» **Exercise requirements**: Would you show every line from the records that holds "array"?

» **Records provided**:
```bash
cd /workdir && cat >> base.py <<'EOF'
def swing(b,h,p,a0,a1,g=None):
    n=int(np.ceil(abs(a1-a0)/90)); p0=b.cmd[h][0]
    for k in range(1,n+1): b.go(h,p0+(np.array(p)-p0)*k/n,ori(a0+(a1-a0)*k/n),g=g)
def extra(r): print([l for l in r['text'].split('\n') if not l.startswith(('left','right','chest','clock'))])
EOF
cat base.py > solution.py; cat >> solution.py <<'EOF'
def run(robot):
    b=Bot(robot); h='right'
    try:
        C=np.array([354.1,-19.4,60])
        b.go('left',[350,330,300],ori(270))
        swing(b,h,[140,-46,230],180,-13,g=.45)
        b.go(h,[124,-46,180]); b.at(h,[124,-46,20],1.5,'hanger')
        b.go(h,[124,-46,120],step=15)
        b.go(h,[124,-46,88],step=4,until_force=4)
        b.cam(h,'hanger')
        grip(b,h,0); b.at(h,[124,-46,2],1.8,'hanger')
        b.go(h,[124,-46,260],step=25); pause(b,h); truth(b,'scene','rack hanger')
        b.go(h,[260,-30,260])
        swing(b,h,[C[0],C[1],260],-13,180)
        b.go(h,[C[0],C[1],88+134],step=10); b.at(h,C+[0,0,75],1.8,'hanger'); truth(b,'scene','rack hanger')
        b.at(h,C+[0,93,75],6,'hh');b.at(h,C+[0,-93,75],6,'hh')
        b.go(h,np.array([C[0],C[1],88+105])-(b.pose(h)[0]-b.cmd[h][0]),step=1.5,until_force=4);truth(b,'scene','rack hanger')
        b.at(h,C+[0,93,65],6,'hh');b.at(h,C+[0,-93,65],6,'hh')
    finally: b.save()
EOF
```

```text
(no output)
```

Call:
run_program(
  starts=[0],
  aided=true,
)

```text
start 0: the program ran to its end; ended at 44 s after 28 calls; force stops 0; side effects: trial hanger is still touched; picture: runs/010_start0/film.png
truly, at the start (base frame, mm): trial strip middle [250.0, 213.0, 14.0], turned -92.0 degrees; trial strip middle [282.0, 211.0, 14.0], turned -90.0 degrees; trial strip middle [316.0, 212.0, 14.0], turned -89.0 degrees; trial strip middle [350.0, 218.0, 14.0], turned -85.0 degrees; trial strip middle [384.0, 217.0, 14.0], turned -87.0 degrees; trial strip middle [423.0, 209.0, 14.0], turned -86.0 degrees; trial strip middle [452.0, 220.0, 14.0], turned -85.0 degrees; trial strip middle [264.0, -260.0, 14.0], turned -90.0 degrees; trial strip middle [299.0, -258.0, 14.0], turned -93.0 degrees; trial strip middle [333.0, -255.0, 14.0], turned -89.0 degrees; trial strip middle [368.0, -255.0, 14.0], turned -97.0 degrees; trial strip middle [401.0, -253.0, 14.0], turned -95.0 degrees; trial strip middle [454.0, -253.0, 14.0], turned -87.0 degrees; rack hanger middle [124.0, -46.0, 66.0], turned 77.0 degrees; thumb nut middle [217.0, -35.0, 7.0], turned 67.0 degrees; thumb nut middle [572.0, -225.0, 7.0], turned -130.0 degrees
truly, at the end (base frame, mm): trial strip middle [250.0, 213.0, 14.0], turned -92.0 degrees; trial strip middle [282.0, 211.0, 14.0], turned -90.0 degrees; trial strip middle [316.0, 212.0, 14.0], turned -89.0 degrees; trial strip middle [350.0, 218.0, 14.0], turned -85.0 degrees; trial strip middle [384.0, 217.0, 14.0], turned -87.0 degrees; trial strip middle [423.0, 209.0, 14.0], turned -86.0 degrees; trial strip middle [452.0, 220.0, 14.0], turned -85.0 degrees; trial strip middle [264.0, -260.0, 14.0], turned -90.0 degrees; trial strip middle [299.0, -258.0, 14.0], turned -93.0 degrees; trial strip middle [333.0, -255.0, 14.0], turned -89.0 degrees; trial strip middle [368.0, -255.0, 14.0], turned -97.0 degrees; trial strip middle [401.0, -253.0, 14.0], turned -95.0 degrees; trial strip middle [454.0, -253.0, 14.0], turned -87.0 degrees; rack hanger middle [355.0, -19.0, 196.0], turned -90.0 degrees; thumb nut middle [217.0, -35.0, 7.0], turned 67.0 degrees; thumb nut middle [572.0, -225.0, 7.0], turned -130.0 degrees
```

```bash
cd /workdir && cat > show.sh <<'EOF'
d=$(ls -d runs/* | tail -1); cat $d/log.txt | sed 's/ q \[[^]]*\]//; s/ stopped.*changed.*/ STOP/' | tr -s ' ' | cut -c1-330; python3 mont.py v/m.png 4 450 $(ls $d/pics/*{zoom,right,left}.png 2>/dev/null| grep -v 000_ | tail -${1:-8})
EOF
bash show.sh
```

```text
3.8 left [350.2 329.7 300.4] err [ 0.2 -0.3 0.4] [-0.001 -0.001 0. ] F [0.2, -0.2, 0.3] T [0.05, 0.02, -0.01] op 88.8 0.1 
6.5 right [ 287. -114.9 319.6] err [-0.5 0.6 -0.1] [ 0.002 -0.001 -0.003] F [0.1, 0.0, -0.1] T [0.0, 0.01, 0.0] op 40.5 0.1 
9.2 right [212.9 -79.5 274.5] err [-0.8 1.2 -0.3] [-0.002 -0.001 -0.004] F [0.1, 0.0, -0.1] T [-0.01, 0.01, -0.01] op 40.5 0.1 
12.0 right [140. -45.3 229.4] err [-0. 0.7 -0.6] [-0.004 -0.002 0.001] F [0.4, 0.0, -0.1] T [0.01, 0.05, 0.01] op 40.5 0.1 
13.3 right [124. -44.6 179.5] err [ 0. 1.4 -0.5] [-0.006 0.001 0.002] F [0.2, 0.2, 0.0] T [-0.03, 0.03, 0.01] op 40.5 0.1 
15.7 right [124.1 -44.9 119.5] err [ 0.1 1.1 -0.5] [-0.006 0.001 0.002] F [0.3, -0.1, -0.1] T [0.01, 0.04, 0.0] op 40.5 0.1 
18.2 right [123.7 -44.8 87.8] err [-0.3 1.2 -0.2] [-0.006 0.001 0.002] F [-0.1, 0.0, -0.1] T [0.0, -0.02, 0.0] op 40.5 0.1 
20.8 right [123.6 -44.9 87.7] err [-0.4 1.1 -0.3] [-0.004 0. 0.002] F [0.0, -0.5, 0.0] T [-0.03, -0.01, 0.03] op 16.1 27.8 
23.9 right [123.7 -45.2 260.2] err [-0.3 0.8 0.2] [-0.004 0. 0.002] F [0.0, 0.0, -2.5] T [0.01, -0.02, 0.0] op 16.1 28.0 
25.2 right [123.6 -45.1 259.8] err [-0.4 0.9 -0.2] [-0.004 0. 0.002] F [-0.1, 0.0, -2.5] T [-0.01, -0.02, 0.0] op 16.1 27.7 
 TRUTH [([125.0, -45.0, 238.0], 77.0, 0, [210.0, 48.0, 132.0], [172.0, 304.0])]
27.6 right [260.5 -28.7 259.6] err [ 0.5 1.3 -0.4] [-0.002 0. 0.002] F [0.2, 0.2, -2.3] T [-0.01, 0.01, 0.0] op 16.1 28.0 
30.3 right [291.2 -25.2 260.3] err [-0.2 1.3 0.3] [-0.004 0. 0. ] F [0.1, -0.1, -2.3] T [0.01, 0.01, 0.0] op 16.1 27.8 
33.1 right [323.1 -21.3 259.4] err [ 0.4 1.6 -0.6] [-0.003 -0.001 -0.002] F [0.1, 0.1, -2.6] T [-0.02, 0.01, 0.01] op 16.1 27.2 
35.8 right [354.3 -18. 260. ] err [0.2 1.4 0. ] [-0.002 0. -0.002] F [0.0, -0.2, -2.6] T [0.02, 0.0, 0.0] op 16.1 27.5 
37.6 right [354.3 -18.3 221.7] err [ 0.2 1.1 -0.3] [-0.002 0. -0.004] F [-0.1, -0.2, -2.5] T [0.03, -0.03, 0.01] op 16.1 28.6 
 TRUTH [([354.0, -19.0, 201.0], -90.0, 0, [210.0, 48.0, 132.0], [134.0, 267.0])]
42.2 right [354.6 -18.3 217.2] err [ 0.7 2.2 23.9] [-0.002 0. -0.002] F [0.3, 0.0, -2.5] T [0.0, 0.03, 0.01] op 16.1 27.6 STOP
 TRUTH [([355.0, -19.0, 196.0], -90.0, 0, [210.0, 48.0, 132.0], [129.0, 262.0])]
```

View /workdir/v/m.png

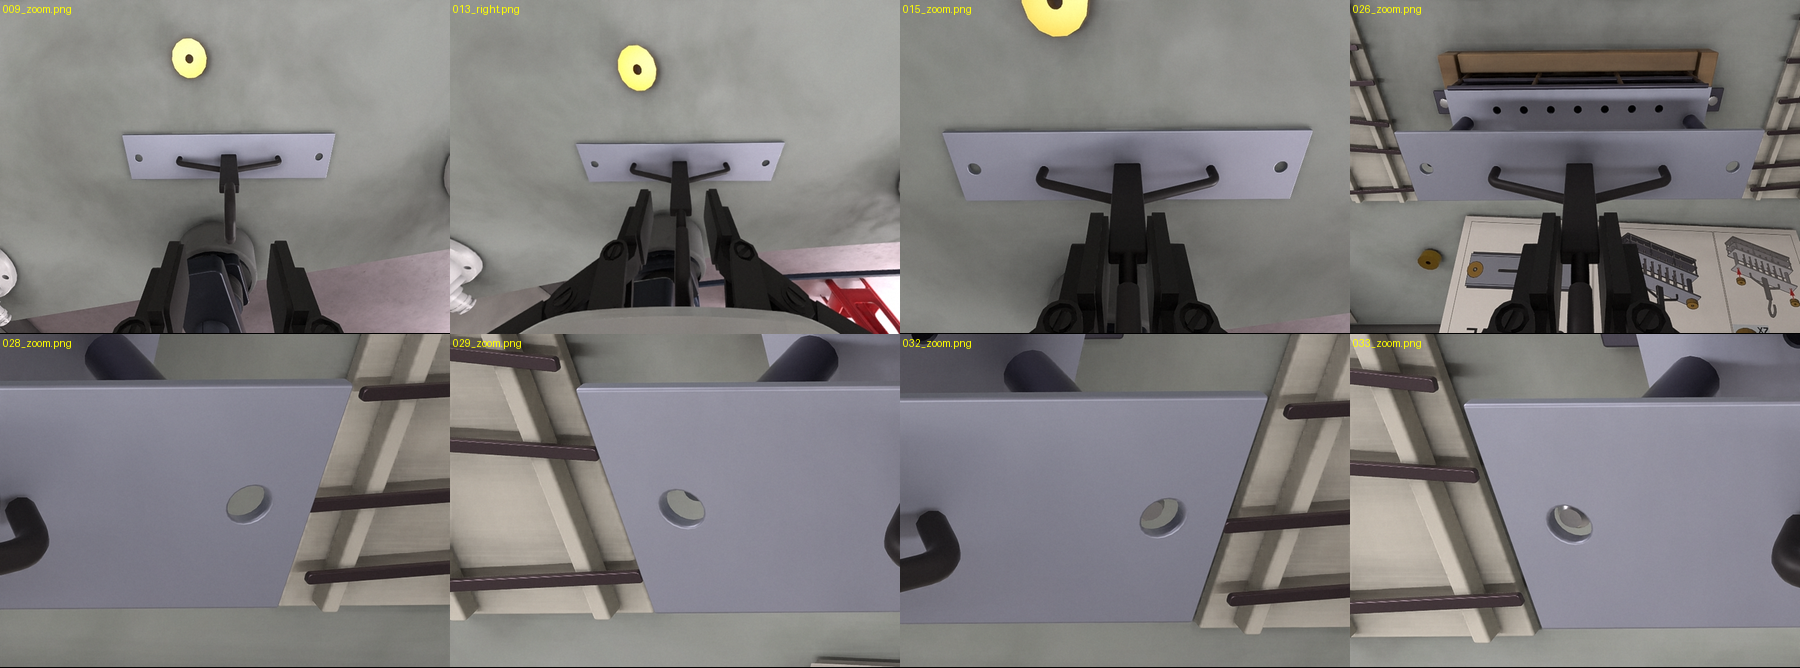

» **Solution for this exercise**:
    for k in range(1,n+1): b.go(h,p0+(np.array(p)-p0)*k/n,ori(a0+(a1-a0)*k/n),g=g)
        C=np.array([354.1,-19.4,60])
        b.go(h,np.array([C[0],C[1],88+105])-(b.pose(h)[0]-b.cmd[h][0]),step=1.5,until_force=4);truth(b,'scene','rack hanger')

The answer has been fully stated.